Haven’t switched over to tubeless yet, but still like the idea of a sealant that could prevent a flat before it happens? Leave it to Muc-Off to come up with a sealant that is specifically designed for use only in an inner tube.

Muc-Off Inner Tube Sealant for No Puncture Hassle bottle

Promising to seal holes up to 4mm, No Puncture Hassle Inner Tube Sealant is water based and specifically designed for use in tubes.

Muc-Off Inner Tube Sealant for No Puncture Hassle installation

Note that it’s only compatible with inner tubes that have a removable presta or schrader valve core – which is important since it’s how you get the sealant inside the tube. The bottle includes an applicator hose that helps it get to the valve, where you squeeze in the recommended amount.

Muc-Off Inner Tube Sealant for No Puncture Hassle bottle

Depending on the tire size, you’ll need between 50 – 140ml of sealant for each tube, which means the 300ml bottle should more than cover at least one bike.

Features

  • Puncture prevention for inner tubes
  • Suitable for MTB, road, eBikes, commuter, urban, folding & touring
  • Seals holes in tubes up to 4mm
  • Works on multiple punctures
  • Does not dry out
  • Lasts the life of the inner tube
  • Contains anti-corrosion inhibitors
  • Contains “cutting-edge” molecules to help seal holes quickly and effectively
  • Water-soluble
  • Non-Hazardous
  • Works in temperatures from -15°C to +50°C

Priced at $9.99, currently the sealant is available in EU/UK, but will be available in North America at the end of July. 

muc-off.com

18 COMMENTS

  1. Looks like pink “Slime” or the Finish Line stuff… I never had good luck with either brand sealing up holes in tubed or tubeless applications.

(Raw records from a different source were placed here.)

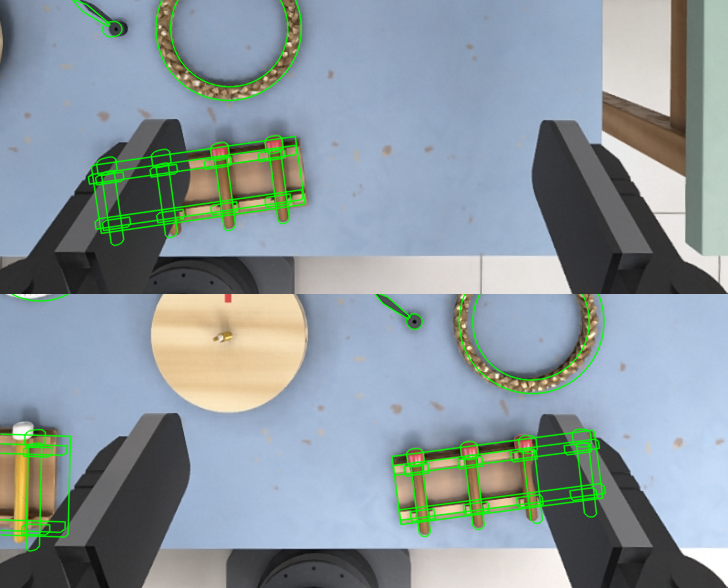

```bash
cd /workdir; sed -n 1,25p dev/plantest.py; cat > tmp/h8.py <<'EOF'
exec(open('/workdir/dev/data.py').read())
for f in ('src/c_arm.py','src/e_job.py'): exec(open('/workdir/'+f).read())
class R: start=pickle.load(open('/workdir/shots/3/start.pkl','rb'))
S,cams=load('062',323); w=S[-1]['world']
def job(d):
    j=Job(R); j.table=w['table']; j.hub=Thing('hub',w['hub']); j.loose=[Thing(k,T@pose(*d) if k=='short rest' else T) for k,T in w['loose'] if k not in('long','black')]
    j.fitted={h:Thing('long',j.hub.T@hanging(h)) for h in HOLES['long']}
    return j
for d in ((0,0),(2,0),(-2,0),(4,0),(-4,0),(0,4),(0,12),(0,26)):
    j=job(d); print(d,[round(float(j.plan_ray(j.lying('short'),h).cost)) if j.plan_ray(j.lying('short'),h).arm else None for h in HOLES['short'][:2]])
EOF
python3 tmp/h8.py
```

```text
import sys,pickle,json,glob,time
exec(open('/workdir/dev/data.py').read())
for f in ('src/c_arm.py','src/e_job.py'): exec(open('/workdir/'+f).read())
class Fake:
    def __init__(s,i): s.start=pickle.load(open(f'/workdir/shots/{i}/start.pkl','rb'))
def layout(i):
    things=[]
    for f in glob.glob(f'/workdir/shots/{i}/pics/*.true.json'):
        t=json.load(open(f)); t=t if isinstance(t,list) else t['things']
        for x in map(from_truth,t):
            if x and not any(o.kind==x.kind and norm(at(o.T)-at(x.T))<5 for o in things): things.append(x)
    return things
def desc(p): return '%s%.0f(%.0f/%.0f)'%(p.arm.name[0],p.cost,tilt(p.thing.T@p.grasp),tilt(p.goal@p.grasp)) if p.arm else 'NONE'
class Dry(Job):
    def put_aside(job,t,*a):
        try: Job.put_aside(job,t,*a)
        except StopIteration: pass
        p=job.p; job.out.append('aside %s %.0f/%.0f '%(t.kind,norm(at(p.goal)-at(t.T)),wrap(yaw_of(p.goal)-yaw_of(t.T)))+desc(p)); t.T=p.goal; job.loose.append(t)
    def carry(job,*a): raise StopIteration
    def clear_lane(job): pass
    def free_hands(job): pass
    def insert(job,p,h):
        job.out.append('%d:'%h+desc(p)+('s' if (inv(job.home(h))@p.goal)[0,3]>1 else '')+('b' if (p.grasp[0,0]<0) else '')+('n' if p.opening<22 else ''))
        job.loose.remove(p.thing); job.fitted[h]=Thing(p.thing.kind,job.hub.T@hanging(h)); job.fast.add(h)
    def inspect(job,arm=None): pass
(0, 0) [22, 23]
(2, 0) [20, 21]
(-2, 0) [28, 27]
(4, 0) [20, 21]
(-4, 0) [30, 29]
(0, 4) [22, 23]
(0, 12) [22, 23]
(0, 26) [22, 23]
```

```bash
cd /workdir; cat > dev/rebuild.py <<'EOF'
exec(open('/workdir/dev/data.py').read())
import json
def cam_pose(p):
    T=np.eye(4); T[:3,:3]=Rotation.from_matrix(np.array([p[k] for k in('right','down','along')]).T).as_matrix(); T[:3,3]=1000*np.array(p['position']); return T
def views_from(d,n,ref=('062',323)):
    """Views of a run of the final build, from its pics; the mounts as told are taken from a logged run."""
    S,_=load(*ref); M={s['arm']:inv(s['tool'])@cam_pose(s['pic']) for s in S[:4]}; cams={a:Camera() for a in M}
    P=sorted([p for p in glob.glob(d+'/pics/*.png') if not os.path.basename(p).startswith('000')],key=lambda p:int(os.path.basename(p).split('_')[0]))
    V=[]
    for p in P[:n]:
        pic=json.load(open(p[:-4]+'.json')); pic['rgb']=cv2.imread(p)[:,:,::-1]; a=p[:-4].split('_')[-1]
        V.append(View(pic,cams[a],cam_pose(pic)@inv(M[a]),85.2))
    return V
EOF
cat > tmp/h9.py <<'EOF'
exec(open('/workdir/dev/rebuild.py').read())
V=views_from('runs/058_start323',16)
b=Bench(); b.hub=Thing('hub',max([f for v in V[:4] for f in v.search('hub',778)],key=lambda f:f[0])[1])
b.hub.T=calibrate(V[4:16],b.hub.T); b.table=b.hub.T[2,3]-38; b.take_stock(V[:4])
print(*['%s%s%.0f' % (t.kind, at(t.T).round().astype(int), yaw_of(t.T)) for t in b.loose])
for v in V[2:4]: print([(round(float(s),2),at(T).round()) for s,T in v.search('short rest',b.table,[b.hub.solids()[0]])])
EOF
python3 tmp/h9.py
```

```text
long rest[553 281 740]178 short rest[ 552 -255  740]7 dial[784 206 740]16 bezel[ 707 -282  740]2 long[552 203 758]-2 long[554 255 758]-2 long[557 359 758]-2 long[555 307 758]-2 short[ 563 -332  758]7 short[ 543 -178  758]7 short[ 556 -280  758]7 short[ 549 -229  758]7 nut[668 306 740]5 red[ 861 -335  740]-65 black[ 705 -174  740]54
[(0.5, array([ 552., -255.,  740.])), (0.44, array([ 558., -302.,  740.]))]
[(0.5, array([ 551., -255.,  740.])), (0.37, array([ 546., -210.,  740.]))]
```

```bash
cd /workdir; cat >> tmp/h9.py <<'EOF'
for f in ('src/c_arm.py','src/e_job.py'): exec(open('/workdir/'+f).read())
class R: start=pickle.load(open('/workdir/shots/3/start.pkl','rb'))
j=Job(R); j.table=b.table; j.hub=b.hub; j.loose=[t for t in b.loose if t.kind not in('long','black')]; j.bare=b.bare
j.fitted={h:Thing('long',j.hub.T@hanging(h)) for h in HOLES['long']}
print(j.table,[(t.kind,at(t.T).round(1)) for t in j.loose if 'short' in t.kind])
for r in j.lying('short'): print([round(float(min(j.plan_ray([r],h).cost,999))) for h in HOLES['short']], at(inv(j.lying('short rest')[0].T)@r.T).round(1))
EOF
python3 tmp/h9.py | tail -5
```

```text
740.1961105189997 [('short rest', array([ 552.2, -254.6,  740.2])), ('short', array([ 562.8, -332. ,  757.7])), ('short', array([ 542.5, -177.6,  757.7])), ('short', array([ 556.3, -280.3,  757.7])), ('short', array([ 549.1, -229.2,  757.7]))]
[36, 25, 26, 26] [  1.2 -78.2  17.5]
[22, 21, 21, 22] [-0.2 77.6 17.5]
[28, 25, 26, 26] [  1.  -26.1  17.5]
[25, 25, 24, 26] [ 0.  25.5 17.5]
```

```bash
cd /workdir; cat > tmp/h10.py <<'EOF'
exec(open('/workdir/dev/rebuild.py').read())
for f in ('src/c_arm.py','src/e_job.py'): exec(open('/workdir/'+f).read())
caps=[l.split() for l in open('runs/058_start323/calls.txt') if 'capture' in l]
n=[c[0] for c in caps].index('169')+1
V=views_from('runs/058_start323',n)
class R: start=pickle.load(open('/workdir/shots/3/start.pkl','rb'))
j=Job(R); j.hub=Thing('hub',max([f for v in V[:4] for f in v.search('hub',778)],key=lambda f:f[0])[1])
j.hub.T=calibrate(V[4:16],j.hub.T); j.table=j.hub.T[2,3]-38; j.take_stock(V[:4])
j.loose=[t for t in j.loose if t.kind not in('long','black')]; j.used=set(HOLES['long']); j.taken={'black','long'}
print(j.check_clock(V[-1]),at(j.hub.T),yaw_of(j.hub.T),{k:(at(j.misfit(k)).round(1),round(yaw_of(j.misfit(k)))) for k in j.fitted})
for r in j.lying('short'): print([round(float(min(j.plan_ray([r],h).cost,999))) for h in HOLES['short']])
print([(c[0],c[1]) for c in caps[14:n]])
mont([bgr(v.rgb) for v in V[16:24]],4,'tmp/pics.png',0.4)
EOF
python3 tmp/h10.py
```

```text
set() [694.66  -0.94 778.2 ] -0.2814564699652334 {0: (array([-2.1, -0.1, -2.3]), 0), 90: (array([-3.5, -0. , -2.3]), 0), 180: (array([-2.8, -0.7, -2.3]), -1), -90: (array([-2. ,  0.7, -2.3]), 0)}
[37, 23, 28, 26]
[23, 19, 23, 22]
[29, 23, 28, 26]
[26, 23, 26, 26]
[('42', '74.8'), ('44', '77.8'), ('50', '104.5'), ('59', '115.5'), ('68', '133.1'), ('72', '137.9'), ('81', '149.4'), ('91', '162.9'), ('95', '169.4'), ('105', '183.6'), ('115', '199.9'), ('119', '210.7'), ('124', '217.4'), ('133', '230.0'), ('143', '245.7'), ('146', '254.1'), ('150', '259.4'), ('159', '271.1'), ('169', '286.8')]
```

  2. I can’t stand tubeless even for mtb these sealants either don’t work because the punctures are too big or, when they do, shrink over time and you’re stuck replacing tire or tube anyway. What’s the deal w the industry shoving this down everyone’s throat?? Messy, over hyped and ultimately futile system. And how hard is it to patch a damn tube??! I hate cycling now.

    • Weird. Your inability to manage tubeless tires is not shared by any of the people I ride or train with. I haven’t had a ride interrupted by a tubeless failure for years. Maybe it’s you and not the tires?

      • I ride w tubes and have not had any rides interrupted either and mtb wise I run 25 lbs or so w tubes and no issues almost ever, not from pinch flats, cuts and thorns puncture tubes and tubeless equally and the sealant never fixes the tubeless or maybe 50/50 so eventually need tubes anyway. That’s my experience and I spent a good 4 years or so w tubeless mtb.

        • A decade ago at least one of the group would usually get a puncture on any given weekend MTB ride (Hobart, Australia – it’s rocky). I can’t even remember when the last time was we had to stop to fix a flat, it would be literally years ago.
          Sure,other factors also come into play- suspension has reduced rear pinch flats, running lower pressure also lets the tires deform around sticks that previously might have led to a puncture, and there are a lot more constructed tracks to ride now. But it’s laughable to suggest that going tubeless isn’t a major factor.

    • I don’t know how or where you ride but for advising against tubeless for mtb is completely nut. From time to time i’ve had to ride tubed setup in the last twenty years (renting, a bad front tire i did not want to bin etc…). From different place were i’ve ridden i get a puncture every 2 hours on average from thorn or this kind of stuff. Then there’s the pinch flat, to avoid it i have to go all up to 2 bar instead of 1.3, making the bike simply a mess to ride.
      For road riding tubeless is fine but certainly not the game changer it is for mtb. Simply because if you look where you put your tire, and don’t put ultralight useless tire, you’ll mostly won’t flat with regular tube. My stat on tube are about a flat every 10000km on racing tire (GP4000 GP5000). So yeah it add some hassle for a little peace of mind. For those that ride their bike once a week or less i think it’s not worth the hassle except maybe for some important race.

    • Weird. Just last week I felt a clicking in my tire. Got home (no meaningful air loss), found a large piece of wire stuck in my tire. Stupidly yanked it out, heard a bunch of hissing, quickly spun the wheel, some sealant squirted out and then it sealed. Topped off the air. Still holding pressure, good as new.
      This is the typical tubeless experience. If it was a much bigger hole, I’d have used a plug.

  3. Perhaps I’m blind, but I didn’t read anywhere whether this will work with latex inners or not?

    That being said, I only own road bikes and every time I flat, it’s usually something that even tubeless with sealant won’t fix (sidewall gash, nail through tyre, etc.) so I doubt this will help in my case. Might work for others, though.